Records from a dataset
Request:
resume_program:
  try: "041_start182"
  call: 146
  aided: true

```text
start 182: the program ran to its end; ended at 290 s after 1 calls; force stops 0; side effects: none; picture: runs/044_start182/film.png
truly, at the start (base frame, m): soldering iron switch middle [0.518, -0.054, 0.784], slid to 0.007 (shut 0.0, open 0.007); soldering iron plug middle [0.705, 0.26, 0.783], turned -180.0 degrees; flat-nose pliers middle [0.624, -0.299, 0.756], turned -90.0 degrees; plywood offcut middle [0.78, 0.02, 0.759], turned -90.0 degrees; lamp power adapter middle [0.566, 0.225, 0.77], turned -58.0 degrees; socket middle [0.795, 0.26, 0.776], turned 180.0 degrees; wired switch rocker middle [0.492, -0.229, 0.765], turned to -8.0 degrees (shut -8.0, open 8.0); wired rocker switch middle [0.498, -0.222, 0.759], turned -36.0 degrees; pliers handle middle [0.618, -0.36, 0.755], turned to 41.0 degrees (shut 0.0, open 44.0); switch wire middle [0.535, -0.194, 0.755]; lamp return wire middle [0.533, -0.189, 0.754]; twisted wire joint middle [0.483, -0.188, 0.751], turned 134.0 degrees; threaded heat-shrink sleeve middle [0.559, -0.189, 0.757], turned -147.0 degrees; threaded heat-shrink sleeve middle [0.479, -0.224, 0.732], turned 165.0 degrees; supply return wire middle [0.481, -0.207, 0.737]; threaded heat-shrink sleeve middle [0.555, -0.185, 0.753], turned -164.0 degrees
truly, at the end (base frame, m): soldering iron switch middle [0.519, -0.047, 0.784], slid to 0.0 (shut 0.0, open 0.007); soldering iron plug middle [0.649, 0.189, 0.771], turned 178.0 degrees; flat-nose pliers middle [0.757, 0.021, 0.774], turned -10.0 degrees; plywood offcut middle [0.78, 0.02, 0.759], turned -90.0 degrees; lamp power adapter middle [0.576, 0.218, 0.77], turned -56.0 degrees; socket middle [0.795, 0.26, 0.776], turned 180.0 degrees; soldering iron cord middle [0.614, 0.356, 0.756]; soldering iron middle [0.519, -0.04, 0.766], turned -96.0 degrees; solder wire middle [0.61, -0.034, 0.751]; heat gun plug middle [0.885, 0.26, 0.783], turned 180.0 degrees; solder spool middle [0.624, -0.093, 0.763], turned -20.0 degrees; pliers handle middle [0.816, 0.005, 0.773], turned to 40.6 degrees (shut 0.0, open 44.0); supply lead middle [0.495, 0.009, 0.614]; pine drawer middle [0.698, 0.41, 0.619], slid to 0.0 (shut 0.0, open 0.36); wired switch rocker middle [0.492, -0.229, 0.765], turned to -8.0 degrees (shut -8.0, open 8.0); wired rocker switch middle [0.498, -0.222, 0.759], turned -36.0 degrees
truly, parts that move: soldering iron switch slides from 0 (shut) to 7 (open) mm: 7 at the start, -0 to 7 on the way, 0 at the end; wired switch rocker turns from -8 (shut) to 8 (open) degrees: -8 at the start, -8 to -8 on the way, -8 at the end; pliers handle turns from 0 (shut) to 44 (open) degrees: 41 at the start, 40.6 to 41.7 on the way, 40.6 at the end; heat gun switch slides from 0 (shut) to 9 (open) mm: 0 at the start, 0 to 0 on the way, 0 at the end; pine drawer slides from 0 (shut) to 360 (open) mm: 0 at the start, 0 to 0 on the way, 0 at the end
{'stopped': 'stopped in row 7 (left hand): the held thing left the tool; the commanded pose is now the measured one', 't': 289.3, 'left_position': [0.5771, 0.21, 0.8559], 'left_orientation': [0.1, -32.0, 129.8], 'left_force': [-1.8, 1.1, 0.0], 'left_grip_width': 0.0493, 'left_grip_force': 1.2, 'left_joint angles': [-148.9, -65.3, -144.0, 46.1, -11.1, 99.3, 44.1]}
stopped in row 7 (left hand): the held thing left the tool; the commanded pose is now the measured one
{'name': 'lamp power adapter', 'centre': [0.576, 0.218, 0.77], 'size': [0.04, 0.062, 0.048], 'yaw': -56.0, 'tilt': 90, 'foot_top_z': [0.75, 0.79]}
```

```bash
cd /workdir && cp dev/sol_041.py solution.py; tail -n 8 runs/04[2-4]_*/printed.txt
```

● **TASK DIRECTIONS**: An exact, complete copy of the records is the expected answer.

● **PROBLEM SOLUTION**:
Request:
resume_program:
  try: "041_start182"
  call: 146
  aided: true

```text
start 182: the program ran to its end; ended at 290 s after 1 calls; force stops 0; side effects: none; picture: runs/044_start182/film.png
truly, at the start (base frame, m): soldering iron switch middle [0.518, -0.054, 0.784], slid to 0.007 (shut 0.0, open 0.007); soldering iron plug middle [0.705, 0.26, 0.783], turned -180.0 degrees; flat-nose pliers middle [0.624, -0.299, 0.756], turned -90.0 degrees; plywood offcut middle [0.78, 0.02, 0.759], turned -90.0 degrees; lamp power adapter middle [0.566, 0.225, 0.77], turned -58.0 degrees; socket middle [0.795, 0.26, 0.776], turned 180.0 degrees; wired switch rocker middle [0.492, -0.229, 0.765], turned to -8.0 degrees (shut -8.0, open 8.0); wired rocker switch middle [0.498, -0.222, 0.759], turned -36.0 degrees; pliers handle middle [0.618, -0.36, 0.755], turned to 41.0 degrees (shut 0.0, open 44.0); switch wire middle [0.535, -0.194, 0.755]; lamp return wire middle [0.533, -0.189, 0.754]; twisted wire joint middle [0.483, -0.188, 0.751], turned 134.0 degrees; threaded heat-shrink sleeve middle [0.559, -0.189, 0.757], turned -147.0 degrees; threaded heat-shrink sleeve middle [0.479, -0.224, 0.732], turned 165.0 degrees; supply return wire middle [0.481, -0.207, 0.737]; threaded heat-shrink sleeve middle [0.555, -0.185, 0.753], turned -164.0 degrees
truly, at the end (base frame, m): soldering iron switch middle [0.519, -0.047, 0.784], slid to 0.0 (shut 0.0, open 0.007); soldering iron plug middle [0.649, 0.189, 0.771], turned 178.0 degrees; flat-nose pliers middle [0.757, 0.021, 0.774], turned -10.0 degrees; plywood offcut middle [0.78, 0.02, 0.759], turned -90.0 degrees; lamp power adapter middle [0.576, 0.218, 0.77], turned -56.0 degrees; socket middle [0.795, 0.26, 0.776], turned 180.0 degrees; soldering iron cord middle [0.614, 0.356, 0.756]; soldering iron middle [0.519, -0.04, 0.766], turned -96.0 degrees; solder wire middle [0.61, -0.034, 0.751]; heat gun plug middle [0.885, 0.26, 0.783], turned 180.0 degrees; solder spool middle [0.624, -0.093, 0.763], turned -20.0 degrees; pliers handle middle [0.816, 0.005, 0.773], turned to 40.6 degrees (shut 0.0, open 44.0); supply lead middle [0.495, 0.009, 0.614]; pine drawer middle [0.698, 0.41, 0.619], slid to 0.0 (shut 0.0, open 0.36); wired switch rocker middle [0.492, -0.229, 0.765], turned to -8.0 degrees (shut -8.0, open 8.0); wired rocker switch middle [0.498, -0.222, 0.759], turned -36.0 degrees
truly, parts that move: soldering iron switch slides from 0 (shut) to 7 (open) mm: 7 at the start, -0 to 7 on the way, 0 at the end; wired switch rocker turns from -8 (shut) to 8 (open) degrees: -8 at the start, -8 to -8 on the way, -8 at the end; pliers handle turns from 0 (shut) to 44 (open) degrees: 41 at the start, 40.6 to 41.7 on the way, 40.6 at the end; heat gun switch slides from 0 (shut) to 9 (open) mm: 0 at the start, 0 to 0 on the way, 0 at the end; pine drawer slides from 0 (shut) to 360 (open) mm: 0 at the start, 0 to 0 on the way, 0 at the end
{'stopped': 'stopped in row 7 (left hand): the held thing left the tool; the commanded pose is now the measured one', 't': 289.3, 'left_position': [0.5771, 0.21, 0.8559], 'left_orientation': [0.1, -32.0, 129.8], 'left_force': [-1.8, 1.1, 0.0], 'left_grip_width': 0.0493, 'left_grip_force': 1.2, 'left_joint angles': [-148.9, -65.3, -144.0, 46.1, -11.1, 99.3, 44.1]}
stopped in row 7 (left hand): the held thing left the tool; the commanded pose is now the measured one
{'name': 'lamp power adapter', 'centre': [0.576, 0.218, 0.77], 'size': [0.04, 0.062, 0.048], 'yaw': -56.0, 'tilt': 90, 'foot_top_z': [0.75, 0.79]}
```

```bash
cd /workdir && cp dev/sol_041.py solution.py; tail -n 8 runs/04[2-4]_*/printed.txt
```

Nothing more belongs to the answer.